Private sector credit extension grew by a modest 1.8% year-on-year (y/y) in July 2024, maintaining the same pace as June but slowing from the 2.6% y/y growth recorded in July 2023, latest data shows.
According to recent data from Simonis Storm, while the growth stands as the third-highest rate this year, the year-to-date average growth of 2.0% represents the weakest credit expansion for the first seven months of any year.

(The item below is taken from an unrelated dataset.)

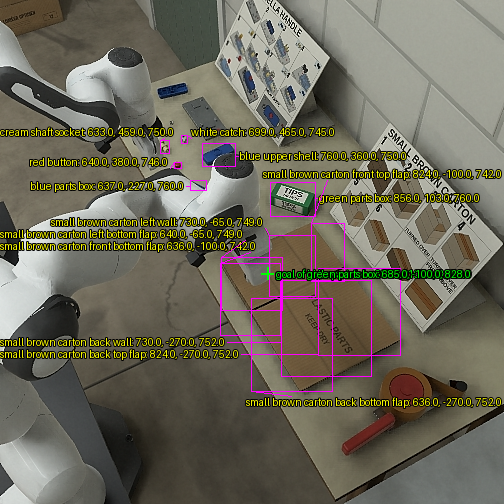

“However, the year-to-date average growth of 2.0% highlights a concerning trend, as it represents the weakest period for credit expansion within the first seven months of the year over our two-decade dataset. This sluggish credit growth, combined with persistently high levels of non-performing loans, raises concerns about the overall health of the financial sector,” the report says.
The research firm reported that credit extended to businesses, which accounts for 38% of total credit, showed slight improvement, increasing to 0.8% y/y in July from 0.5% in June.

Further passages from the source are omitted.